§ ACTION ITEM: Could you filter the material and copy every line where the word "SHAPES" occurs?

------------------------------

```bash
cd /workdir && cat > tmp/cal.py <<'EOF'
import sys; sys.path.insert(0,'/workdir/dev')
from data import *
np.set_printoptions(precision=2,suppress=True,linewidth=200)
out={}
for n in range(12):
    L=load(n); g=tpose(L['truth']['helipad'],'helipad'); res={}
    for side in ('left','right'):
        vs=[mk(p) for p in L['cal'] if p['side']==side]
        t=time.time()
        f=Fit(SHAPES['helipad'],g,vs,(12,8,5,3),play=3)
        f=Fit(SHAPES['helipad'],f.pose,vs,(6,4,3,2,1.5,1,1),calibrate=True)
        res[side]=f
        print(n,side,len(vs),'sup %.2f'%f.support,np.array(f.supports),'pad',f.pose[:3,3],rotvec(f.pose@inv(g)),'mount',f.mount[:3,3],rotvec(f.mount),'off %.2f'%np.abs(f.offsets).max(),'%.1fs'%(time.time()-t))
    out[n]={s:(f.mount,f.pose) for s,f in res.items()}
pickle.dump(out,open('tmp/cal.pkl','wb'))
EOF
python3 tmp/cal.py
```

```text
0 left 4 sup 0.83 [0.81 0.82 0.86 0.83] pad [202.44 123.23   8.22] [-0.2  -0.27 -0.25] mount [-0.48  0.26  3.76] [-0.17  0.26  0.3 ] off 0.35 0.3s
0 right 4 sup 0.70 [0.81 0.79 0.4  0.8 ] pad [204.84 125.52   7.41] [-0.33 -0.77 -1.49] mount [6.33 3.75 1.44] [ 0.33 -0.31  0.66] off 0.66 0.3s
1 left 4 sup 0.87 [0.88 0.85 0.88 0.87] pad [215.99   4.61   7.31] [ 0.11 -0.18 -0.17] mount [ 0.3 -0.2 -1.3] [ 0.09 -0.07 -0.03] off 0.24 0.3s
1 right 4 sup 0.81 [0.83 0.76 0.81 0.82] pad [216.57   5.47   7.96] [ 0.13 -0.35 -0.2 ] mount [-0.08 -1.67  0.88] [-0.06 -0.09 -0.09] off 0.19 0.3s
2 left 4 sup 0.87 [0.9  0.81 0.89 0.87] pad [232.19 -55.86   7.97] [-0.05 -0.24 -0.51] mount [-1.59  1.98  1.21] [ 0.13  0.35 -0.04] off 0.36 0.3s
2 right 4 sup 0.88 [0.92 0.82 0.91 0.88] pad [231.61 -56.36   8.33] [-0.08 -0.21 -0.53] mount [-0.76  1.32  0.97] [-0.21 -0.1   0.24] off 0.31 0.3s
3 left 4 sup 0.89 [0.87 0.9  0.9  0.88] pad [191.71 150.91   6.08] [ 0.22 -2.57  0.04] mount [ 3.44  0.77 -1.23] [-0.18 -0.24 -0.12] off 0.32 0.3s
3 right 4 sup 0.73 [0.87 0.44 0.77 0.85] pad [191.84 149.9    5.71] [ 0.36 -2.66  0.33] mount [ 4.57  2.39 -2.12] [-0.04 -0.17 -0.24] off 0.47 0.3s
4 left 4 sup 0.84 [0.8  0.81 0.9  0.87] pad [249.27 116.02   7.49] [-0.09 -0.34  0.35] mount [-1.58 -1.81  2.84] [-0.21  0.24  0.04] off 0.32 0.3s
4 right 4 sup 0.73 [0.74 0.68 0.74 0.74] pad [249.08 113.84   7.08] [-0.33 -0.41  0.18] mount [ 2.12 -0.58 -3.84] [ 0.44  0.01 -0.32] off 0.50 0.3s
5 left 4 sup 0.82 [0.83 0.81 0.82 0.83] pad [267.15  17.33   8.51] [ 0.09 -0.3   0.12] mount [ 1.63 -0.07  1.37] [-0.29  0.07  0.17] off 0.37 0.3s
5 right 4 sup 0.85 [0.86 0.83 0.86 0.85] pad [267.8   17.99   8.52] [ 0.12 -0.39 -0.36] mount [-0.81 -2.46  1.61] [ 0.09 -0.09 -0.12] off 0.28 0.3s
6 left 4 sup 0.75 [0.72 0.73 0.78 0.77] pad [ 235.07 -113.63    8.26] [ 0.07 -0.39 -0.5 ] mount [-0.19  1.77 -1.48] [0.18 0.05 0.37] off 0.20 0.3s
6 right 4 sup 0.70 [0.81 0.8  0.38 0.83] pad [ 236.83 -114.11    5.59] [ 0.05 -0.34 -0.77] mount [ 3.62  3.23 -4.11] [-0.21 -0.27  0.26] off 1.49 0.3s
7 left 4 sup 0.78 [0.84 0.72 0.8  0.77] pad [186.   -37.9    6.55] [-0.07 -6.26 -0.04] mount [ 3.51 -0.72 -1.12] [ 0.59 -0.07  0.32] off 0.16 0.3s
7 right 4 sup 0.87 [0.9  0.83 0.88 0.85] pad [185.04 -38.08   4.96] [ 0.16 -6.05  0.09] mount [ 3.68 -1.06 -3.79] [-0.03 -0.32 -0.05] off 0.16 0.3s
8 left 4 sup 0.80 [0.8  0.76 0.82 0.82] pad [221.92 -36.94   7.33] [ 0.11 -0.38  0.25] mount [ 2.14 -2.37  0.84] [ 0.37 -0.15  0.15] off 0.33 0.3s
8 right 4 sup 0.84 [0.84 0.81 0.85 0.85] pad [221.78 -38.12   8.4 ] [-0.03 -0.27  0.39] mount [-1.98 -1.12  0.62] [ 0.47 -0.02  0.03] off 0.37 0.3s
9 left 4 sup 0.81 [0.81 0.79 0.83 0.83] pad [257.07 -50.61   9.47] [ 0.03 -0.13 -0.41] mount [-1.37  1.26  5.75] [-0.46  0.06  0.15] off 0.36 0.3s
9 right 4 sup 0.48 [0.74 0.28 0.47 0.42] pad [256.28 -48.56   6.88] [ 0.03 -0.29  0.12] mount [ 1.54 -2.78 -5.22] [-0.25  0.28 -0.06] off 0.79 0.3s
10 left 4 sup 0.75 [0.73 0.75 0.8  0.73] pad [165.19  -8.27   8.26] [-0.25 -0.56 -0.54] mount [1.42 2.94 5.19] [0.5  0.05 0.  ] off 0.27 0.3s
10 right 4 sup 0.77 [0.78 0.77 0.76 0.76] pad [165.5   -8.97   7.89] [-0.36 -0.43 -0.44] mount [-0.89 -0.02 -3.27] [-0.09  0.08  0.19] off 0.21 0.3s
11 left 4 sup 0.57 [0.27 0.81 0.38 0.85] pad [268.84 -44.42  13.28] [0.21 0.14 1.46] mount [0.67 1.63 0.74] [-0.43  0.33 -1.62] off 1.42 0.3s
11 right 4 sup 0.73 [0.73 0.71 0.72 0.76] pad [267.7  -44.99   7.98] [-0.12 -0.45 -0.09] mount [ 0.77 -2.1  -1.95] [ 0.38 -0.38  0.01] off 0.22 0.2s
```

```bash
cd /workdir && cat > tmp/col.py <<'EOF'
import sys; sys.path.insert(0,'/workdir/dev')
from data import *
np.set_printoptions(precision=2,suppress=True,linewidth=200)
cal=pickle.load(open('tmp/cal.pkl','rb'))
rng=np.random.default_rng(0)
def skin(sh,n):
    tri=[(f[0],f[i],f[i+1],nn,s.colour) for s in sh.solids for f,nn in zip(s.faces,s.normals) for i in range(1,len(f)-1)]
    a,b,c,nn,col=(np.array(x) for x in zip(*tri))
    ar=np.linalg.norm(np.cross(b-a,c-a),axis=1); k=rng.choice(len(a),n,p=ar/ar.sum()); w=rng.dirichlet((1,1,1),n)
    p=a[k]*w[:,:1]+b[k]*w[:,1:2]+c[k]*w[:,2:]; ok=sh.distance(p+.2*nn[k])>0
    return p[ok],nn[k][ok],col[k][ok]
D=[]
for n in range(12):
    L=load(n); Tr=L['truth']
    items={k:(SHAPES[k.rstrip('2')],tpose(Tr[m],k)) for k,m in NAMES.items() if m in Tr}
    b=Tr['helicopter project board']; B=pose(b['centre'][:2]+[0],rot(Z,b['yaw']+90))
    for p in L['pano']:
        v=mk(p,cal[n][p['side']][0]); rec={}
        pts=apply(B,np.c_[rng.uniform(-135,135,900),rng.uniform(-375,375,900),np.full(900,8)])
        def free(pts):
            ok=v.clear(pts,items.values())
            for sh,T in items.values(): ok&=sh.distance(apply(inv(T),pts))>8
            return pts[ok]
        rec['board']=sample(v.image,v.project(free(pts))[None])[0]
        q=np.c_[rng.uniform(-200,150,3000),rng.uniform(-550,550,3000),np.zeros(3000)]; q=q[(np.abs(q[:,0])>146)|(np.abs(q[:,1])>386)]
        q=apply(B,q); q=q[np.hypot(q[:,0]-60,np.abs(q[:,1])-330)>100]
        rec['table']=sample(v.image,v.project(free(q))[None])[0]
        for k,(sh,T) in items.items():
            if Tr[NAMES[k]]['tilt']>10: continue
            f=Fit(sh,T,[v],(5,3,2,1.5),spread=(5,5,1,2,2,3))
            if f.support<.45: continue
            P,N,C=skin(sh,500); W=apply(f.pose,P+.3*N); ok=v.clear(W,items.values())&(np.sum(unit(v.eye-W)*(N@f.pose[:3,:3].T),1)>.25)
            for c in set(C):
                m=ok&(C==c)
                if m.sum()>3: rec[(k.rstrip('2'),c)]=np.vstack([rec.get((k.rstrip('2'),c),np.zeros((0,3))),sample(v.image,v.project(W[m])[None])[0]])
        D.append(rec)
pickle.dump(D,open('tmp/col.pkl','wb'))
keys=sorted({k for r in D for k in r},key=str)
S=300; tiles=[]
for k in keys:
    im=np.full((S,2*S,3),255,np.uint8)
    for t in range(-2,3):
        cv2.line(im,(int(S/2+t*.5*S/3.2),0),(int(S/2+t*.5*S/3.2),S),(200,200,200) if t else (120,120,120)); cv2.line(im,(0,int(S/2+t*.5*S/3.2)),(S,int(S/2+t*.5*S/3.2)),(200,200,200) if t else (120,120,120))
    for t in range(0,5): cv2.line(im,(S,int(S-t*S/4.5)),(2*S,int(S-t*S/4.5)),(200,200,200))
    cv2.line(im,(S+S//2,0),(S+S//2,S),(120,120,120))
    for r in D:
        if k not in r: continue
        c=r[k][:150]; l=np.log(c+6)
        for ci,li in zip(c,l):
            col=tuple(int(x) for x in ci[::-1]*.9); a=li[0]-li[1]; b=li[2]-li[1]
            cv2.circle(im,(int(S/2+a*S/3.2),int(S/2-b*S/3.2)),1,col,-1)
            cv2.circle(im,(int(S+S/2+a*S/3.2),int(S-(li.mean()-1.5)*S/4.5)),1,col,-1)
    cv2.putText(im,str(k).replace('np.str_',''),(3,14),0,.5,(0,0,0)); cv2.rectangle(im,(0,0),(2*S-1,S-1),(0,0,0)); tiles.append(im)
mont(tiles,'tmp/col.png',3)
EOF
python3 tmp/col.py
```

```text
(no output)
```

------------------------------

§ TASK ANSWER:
        f=Fit(SHAPES['helipad'],g,vs,(12,8,5,3),play=3)
        f=Fit(SHAPES['helipad'],f.pose,vs,(6,4,3,2,1.5,1,1),calibrate=True)
    items={k:(SHAPES[k.rstrip('2')],tpose(Tr[m],k)) for k,m in NAMES.items() if m in Tr}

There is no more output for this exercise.